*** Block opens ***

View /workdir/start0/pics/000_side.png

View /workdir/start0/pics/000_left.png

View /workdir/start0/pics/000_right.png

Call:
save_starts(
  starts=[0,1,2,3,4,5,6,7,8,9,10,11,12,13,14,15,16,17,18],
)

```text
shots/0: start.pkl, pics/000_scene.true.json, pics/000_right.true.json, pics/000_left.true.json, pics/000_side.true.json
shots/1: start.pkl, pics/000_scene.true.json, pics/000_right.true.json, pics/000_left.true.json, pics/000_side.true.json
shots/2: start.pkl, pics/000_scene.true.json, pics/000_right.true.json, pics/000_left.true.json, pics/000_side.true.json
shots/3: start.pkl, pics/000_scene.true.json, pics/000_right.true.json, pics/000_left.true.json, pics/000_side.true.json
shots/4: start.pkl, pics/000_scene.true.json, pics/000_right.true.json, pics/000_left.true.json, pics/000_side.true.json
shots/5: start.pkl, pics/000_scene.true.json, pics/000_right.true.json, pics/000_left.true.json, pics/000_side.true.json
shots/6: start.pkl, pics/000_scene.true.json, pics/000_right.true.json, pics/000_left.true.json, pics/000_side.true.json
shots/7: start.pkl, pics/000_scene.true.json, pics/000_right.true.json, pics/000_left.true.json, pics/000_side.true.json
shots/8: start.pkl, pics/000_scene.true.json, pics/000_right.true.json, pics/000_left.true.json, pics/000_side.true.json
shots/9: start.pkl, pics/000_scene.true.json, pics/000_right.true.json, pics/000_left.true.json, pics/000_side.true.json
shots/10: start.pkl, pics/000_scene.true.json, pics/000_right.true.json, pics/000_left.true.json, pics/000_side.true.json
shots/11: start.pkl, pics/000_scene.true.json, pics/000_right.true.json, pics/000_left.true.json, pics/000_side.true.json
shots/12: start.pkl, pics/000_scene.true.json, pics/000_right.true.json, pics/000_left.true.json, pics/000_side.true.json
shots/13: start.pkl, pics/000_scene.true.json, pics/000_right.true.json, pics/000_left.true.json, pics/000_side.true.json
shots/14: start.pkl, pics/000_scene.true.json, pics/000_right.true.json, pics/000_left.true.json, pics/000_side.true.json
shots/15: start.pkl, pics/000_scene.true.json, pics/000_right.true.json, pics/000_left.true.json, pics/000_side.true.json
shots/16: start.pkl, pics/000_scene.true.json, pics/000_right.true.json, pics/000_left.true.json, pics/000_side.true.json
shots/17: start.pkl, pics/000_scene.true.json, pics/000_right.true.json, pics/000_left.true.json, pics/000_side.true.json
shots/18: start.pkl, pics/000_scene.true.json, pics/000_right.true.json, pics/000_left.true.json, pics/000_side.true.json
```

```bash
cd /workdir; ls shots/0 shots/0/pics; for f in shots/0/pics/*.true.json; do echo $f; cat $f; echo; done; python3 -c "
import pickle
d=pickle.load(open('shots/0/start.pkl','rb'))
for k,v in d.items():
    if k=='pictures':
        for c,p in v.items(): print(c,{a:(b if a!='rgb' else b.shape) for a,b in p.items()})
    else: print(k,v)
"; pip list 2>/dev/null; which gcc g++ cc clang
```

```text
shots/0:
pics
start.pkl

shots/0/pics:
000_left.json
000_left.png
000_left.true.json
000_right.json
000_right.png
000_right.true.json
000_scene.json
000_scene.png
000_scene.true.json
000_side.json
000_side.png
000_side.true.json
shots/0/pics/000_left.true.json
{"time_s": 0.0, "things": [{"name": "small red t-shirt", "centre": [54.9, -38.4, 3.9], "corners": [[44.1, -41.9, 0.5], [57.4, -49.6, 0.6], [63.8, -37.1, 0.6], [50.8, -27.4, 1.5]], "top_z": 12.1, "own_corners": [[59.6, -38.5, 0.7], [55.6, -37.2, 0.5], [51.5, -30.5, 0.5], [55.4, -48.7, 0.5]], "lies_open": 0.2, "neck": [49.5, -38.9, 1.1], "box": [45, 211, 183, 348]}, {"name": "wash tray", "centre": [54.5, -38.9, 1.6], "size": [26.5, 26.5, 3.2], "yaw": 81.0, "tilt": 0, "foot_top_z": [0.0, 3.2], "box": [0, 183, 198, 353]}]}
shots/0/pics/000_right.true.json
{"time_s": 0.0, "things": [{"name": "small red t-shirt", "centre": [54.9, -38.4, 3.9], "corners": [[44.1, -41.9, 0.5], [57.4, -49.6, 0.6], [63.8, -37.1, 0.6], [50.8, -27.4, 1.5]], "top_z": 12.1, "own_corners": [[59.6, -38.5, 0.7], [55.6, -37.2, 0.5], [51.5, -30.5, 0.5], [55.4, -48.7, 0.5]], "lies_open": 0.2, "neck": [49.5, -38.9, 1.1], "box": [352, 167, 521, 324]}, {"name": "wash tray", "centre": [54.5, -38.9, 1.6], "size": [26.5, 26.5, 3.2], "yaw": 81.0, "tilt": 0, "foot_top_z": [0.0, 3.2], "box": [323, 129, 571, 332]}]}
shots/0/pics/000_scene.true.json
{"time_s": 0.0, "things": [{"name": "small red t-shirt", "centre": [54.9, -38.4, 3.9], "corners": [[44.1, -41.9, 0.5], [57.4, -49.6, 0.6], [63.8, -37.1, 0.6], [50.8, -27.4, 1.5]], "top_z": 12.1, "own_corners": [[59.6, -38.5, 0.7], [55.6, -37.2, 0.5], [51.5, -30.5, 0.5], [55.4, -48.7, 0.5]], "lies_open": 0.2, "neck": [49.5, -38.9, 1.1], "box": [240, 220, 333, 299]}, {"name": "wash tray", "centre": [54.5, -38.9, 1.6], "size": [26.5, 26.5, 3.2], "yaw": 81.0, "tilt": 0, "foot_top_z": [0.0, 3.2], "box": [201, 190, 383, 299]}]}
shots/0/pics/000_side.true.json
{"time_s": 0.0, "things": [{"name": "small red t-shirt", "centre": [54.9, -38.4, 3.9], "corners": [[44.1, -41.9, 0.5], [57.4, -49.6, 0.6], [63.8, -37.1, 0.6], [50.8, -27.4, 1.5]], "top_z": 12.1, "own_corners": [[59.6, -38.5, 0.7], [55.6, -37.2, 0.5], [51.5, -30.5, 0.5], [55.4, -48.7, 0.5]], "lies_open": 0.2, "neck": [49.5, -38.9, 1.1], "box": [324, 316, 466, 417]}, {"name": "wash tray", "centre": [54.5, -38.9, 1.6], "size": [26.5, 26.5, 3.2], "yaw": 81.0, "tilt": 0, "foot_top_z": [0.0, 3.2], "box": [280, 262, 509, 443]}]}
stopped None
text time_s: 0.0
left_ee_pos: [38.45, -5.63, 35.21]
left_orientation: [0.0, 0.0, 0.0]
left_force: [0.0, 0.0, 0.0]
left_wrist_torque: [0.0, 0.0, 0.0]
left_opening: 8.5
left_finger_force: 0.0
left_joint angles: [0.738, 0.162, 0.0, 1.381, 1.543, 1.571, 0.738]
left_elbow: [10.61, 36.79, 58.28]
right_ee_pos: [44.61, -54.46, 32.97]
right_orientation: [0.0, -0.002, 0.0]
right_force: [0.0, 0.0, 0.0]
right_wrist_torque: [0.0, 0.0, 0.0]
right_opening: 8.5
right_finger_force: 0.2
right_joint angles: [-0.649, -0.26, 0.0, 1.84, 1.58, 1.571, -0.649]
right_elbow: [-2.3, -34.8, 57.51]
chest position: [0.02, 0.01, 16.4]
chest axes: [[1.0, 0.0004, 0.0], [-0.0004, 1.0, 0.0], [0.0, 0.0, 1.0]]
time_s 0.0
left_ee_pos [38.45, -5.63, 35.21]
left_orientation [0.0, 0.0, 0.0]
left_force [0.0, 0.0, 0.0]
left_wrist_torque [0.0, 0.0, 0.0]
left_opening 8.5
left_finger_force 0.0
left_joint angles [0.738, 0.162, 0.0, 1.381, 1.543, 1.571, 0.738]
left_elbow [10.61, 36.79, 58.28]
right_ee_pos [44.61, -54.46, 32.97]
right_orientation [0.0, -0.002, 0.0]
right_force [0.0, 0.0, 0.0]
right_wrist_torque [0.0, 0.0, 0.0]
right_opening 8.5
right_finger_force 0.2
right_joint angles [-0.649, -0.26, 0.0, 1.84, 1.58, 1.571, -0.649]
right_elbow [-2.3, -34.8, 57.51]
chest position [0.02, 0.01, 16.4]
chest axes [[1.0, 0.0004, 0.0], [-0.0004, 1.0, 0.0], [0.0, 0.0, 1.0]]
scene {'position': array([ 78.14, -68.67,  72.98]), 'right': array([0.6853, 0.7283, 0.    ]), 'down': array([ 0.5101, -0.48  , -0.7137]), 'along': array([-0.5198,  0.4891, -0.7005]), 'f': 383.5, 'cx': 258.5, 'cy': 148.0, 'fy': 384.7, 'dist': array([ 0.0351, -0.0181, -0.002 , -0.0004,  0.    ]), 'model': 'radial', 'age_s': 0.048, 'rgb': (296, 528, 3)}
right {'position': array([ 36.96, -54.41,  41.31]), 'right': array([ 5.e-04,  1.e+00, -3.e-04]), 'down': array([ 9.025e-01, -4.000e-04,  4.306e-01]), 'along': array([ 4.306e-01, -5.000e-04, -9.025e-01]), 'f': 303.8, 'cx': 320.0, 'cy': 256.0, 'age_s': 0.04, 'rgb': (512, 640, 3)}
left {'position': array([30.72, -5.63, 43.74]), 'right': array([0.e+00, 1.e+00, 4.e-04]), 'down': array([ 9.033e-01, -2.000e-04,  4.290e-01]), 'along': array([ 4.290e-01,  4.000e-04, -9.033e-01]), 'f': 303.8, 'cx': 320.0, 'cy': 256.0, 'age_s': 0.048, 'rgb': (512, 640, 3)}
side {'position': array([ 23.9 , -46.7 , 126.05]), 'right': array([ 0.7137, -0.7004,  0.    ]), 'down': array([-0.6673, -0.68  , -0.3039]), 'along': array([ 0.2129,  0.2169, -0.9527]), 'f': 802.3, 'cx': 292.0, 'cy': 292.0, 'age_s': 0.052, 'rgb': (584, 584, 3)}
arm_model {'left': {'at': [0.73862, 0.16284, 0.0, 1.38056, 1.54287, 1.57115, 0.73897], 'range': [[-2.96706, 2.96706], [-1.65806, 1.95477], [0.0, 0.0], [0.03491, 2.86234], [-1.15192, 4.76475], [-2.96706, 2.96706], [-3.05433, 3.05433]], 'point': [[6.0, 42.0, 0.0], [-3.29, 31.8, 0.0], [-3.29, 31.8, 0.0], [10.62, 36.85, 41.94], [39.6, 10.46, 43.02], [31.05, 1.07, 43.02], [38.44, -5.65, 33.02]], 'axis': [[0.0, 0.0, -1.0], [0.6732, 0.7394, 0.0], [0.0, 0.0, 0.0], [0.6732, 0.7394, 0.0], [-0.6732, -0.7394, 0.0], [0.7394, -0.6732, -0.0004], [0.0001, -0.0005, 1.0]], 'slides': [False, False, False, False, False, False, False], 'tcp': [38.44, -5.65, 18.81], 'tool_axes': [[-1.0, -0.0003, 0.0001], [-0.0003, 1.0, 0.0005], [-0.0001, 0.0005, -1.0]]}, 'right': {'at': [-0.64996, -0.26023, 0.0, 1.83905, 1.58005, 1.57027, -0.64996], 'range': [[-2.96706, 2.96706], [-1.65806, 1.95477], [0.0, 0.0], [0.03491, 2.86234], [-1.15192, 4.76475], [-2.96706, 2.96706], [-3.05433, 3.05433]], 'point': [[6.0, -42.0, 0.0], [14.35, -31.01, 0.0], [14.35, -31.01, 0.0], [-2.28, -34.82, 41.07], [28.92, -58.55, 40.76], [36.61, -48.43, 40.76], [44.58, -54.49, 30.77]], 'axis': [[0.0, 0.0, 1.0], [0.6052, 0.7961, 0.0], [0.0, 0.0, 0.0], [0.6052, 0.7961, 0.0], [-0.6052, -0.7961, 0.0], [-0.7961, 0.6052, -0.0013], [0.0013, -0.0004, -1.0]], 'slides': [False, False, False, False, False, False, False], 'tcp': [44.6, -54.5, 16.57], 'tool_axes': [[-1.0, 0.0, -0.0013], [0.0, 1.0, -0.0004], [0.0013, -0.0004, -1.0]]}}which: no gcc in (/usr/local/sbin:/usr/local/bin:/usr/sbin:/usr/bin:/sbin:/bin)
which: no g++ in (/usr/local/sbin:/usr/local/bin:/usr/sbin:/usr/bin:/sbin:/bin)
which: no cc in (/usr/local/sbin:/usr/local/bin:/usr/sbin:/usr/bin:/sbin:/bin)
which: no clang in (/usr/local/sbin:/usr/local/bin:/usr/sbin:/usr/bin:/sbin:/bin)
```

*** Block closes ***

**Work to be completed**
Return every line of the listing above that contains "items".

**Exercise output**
for k,v in d.items():
        for c,p in v.items(): print(c,{a:(b if a!='rgb' else b.shape) for a,b in p.items()})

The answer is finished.